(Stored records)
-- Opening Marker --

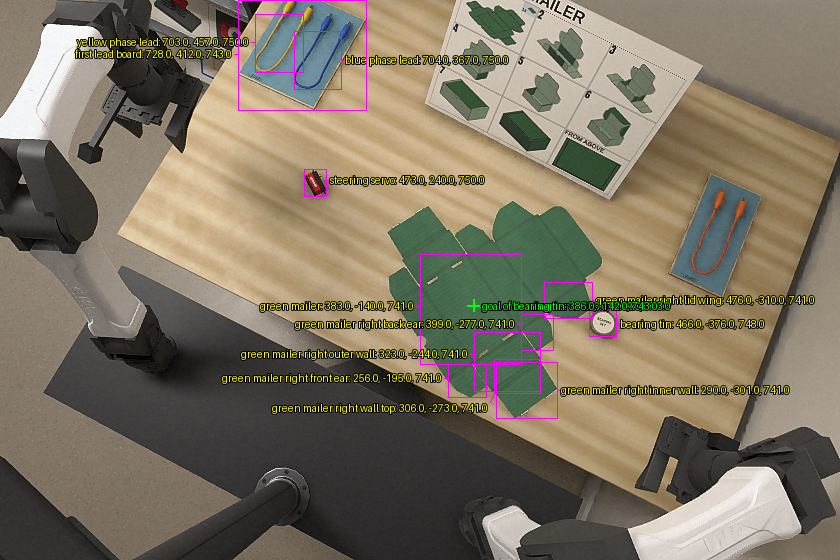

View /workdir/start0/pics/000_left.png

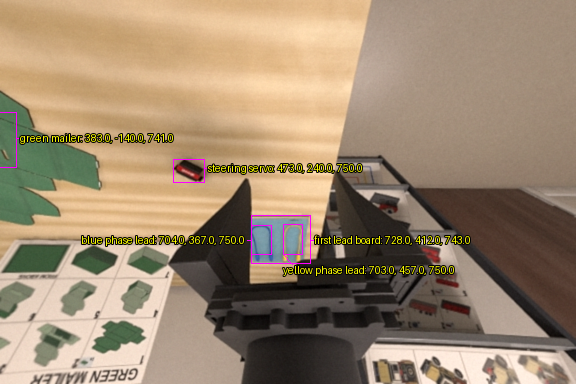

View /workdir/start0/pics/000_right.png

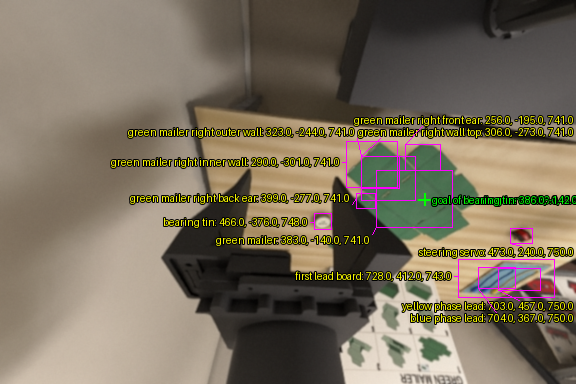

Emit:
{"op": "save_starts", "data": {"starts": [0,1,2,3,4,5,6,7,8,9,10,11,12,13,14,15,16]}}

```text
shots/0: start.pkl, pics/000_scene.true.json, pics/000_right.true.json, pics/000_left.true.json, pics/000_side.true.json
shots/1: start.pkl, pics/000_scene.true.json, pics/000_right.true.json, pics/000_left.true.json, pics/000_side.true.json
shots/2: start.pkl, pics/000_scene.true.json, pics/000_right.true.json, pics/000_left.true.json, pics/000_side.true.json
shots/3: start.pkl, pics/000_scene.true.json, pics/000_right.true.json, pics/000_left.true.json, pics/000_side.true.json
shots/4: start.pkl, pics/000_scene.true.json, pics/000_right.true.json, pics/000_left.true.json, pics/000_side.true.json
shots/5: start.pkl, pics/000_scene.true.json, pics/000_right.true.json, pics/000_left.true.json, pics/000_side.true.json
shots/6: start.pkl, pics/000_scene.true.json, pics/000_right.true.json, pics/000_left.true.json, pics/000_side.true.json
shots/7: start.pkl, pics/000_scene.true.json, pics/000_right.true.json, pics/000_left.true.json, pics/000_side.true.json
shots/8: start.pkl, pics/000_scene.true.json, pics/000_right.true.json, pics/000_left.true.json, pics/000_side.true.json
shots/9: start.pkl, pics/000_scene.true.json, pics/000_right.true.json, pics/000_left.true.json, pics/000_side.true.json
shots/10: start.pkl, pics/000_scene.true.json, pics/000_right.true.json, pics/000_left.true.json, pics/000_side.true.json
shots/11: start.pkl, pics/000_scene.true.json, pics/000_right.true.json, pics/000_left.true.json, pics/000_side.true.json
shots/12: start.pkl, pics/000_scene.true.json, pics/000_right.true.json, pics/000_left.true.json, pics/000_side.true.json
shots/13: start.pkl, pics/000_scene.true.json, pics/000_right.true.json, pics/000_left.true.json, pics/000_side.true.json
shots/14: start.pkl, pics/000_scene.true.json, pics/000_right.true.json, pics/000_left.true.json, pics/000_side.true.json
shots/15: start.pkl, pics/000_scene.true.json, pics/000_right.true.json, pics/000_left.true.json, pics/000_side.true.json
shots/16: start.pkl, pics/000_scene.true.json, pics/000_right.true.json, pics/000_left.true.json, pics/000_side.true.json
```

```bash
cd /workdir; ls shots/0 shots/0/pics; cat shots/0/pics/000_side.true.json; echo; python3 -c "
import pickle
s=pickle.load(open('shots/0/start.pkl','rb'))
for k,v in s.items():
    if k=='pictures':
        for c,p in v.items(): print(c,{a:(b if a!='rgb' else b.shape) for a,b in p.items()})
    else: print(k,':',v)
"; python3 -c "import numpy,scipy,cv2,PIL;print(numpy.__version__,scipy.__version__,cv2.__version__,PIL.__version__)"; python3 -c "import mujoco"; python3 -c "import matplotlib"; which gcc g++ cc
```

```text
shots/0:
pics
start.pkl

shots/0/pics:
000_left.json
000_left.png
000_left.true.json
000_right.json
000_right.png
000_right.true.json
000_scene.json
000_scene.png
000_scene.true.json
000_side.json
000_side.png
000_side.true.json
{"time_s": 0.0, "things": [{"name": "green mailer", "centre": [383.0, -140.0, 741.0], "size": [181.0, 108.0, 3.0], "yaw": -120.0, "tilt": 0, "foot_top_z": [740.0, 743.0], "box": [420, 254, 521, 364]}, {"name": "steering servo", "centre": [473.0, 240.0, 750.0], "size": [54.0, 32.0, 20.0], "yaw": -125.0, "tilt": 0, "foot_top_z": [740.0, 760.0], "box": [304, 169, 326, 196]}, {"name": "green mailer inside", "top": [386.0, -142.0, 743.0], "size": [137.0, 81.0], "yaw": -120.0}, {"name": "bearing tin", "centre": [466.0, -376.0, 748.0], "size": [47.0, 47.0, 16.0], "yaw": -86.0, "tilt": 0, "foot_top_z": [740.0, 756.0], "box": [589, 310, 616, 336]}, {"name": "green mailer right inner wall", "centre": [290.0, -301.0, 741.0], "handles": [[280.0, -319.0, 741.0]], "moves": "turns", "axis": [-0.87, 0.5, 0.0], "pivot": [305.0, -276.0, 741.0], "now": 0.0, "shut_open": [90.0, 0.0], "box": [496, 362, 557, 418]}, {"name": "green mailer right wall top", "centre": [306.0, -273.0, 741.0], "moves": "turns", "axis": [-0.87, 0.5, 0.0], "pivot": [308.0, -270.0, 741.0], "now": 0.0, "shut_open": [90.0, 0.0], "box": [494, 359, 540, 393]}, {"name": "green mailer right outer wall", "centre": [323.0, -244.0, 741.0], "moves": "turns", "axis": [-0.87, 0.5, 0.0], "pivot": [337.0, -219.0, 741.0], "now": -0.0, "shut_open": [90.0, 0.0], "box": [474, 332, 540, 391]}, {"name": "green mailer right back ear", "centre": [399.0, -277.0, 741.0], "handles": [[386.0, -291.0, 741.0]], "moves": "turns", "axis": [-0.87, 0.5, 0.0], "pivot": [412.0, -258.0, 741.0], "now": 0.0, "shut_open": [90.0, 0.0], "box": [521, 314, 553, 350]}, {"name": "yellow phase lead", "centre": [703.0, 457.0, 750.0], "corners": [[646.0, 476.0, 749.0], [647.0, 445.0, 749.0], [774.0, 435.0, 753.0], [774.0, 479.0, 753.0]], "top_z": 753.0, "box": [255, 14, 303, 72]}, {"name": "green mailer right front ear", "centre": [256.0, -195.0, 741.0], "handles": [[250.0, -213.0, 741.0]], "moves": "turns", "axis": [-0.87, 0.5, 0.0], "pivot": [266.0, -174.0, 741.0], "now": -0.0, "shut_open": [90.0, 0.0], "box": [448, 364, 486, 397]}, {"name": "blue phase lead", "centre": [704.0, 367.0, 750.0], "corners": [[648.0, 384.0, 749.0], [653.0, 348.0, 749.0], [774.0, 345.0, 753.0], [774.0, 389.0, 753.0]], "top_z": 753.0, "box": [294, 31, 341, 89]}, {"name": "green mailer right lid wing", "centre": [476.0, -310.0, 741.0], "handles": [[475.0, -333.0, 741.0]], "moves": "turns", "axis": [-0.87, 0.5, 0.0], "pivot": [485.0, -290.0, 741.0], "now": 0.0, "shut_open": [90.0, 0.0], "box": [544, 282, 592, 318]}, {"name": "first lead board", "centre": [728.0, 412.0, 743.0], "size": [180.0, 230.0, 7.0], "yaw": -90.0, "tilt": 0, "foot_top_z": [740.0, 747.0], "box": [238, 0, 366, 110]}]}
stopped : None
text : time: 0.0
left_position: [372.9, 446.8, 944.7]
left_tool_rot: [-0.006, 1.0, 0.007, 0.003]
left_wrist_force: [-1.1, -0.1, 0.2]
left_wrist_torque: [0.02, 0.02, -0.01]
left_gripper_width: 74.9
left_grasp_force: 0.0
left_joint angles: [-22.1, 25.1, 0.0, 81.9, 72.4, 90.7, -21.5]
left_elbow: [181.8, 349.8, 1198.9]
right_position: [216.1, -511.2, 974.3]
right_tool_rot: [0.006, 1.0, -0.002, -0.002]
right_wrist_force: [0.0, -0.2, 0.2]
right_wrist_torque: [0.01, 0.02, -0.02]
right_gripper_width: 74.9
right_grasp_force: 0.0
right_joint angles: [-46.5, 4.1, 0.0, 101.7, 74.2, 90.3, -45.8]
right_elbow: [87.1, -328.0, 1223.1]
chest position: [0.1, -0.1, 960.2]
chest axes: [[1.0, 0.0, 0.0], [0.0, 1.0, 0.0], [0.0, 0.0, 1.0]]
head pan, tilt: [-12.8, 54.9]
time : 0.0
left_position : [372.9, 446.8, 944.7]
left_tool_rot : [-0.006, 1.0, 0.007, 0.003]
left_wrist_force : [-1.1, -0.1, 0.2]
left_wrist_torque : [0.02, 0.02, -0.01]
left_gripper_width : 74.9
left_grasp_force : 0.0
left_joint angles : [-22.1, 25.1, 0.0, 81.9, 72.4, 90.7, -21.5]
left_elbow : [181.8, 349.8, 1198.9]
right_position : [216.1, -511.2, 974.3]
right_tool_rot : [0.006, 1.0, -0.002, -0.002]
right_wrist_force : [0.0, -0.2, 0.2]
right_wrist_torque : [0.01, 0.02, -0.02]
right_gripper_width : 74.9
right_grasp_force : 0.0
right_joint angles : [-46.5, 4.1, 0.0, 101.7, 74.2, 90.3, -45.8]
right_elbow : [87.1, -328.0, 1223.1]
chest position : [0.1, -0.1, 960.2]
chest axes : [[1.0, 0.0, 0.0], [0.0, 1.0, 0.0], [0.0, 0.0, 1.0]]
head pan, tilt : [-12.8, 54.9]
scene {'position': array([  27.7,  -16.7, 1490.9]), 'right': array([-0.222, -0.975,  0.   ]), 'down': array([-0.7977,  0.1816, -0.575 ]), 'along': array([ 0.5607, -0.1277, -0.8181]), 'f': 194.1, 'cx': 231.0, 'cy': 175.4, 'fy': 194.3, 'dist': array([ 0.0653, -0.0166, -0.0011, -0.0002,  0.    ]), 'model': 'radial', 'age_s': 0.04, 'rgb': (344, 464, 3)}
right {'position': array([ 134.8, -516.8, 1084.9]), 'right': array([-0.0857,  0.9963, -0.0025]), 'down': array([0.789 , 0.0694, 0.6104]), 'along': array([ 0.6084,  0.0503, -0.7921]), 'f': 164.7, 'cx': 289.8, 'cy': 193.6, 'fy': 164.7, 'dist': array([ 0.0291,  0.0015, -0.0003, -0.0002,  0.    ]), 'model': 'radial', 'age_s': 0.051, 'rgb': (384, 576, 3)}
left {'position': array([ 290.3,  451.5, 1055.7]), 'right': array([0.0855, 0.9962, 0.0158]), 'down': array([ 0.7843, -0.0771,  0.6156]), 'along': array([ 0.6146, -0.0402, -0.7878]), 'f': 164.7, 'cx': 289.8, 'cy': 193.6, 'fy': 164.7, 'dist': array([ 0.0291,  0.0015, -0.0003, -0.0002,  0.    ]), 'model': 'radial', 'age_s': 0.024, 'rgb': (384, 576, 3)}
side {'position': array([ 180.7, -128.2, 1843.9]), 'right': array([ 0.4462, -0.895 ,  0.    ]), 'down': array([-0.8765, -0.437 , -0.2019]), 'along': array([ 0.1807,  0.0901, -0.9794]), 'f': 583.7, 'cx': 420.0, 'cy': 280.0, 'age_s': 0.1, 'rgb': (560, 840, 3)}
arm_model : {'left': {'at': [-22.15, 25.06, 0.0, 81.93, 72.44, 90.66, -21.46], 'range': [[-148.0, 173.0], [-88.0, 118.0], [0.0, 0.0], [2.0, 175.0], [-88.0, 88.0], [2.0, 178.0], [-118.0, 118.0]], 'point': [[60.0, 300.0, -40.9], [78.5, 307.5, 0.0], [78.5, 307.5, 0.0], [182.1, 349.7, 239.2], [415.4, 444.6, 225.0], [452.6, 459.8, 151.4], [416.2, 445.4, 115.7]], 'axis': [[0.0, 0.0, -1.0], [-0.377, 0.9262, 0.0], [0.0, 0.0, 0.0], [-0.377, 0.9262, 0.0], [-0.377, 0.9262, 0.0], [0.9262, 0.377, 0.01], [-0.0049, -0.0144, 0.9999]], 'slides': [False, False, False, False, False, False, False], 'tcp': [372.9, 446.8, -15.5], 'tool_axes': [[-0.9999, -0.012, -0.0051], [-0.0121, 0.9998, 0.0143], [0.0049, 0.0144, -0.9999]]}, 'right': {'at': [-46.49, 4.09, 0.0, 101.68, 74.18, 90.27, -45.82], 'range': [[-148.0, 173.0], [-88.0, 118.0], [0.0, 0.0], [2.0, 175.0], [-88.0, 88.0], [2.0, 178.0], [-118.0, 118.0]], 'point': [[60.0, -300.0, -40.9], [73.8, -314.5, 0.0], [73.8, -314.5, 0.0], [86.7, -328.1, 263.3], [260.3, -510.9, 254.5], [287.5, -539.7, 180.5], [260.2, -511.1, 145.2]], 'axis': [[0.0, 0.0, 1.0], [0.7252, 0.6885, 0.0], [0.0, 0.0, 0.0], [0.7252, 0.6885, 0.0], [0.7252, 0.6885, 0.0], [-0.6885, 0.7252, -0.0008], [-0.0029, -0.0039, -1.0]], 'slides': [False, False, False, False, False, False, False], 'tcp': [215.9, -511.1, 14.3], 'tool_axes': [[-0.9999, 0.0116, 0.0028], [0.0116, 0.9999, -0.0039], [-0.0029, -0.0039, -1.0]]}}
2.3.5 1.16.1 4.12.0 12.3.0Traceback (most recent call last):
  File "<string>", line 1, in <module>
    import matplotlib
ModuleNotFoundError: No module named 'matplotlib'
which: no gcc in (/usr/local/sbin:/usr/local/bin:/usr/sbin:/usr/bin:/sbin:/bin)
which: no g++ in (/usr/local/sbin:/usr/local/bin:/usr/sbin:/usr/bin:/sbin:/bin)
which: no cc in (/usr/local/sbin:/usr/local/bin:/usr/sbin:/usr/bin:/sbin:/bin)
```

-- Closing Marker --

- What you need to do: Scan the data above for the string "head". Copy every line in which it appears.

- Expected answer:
head pan, tilt: [-12.8, 54.9]
head pan, tilt : [-12.8, 54.9]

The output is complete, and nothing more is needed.